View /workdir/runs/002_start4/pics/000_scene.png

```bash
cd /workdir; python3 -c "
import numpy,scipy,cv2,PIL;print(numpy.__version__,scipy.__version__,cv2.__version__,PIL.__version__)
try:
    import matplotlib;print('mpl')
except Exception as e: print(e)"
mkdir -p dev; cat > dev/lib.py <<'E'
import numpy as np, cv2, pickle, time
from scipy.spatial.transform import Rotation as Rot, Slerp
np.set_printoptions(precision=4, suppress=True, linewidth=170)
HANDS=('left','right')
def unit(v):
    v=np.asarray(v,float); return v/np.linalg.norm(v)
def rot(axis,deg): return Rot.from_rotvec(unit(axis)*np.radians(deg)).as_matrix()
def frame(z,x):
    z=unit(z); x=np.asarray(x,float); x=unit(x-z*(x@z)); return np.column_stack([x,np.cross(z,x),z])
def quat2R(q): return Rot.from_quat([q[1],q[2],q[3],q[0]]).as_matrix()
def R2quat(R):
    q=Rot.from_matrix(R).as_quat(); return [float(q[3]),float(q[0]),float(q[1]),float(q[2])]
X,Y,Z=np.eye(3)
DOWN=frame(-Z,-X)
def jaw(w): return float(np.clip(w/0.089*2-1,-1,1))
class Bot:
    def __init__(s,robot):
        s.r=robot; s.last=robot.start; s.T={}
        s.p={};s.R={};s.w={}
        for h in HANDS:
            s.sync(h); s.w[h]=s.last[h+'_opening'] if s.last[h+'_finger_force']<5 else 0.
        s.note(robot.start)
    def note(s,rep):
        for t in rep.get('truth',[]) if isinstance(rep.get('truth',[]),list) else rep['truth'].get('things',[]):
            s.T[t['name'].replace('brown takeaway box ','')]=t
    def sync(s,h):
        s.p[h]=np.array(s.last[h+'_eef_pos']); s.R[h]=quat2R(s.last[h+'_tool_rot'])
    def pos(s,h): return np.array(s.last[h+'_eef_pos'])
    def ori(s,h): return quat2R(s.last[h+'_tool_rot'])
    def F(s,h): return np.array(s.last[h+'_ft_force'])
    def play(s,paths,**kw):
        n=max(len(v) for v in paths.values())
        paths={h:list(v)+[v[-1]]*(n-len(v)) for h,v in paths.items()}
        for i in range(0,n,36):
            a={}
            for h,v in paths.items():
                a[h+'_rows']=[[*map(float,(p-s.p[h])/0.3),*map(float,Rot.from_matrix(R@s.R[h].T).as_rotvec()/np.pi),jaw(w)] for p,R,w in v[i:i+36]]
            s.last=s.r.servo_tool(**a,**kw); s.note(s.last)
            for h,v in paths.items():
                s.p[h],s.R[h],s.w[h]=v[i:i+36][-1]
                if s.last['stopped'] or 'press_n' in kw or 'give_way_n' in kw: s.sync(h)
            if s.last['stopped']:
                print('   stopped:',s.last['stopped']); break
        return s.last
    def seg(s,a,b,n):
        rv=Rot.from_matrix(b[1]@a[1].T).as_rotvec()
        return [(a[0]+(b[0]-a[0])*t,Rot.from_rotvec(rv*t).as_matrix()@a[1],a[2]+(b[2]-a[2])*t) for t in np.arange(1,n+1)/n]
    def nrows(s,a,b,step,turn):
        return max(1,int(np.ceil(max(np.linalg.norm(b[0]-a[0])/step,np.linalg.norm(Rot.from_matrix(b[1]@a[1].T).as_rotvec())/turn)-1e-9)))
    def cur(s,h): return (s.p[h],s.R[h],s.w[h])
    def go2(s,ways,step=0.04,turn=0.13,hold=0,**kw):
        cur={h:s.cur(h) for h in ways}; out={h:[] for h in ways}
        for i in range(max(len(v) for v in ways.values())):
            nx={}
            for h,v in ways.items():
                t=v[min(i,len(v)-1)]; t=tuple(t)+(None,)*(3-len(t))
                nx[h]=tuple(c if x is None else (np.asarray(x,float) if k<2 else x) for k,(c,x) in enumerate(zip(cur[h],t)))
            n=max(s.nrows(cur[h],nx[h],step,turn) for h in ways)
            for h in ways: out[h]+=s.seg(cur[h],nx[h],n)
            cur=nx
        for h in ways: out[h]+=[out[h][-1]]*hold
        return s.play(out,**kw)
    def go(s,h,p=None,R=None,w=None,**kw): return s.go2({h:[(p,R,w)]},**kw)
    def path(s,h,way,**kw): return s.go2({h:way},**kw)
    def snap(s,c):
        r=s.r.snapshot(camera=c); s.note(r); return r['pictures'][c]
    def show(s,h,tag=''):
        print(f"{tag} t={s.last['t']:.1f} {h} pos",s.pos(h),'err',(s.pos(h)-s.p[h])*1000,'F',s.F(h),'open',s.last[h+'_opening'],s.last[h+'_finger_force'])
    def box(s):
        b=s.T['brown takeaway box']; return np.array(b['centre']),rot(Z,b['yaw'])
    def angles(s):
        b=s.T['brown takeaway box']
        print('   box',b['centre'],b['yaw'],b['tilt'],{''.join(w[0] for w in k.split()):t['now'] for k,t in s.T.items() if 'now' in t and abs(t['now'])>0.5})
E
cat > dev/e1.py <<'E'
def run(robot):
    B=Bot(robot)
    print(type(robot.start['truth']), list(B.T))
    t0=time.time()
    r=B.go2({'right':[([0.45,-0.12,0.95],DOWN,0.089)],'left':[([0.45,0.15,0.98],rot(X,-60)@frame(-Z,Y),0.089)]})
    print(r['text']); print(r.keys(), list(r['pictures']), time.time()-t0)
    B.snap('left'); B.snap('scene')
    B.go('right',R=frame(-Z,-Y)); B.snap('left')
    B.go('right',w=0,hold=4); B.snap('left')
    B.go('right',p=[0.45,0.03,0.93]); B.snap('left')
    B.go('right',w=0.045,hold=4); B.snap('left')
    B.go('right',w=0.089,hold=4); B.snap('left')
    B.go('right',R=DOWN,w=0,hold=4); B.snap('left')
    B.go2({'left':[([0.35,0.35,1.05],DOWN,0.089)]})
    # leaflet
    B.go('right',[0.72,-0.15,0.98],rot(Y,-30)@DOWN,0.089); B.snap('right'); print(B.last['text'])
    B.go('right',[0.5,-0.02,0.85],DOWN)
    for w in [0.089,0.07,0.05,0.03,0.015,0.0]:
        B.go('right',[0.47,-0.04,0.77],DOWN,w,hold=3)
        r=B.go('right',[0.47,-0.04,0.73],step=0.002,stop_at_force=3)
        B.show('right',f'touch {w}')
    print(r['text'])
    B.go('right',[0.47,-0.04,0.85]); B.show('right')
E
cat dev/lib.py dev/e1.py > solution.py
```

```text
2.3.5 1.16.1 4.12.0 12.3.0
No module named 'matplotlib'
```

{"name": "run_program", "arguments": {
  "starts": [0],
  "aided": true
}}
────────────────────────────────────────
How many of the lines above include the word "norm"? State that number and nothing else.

2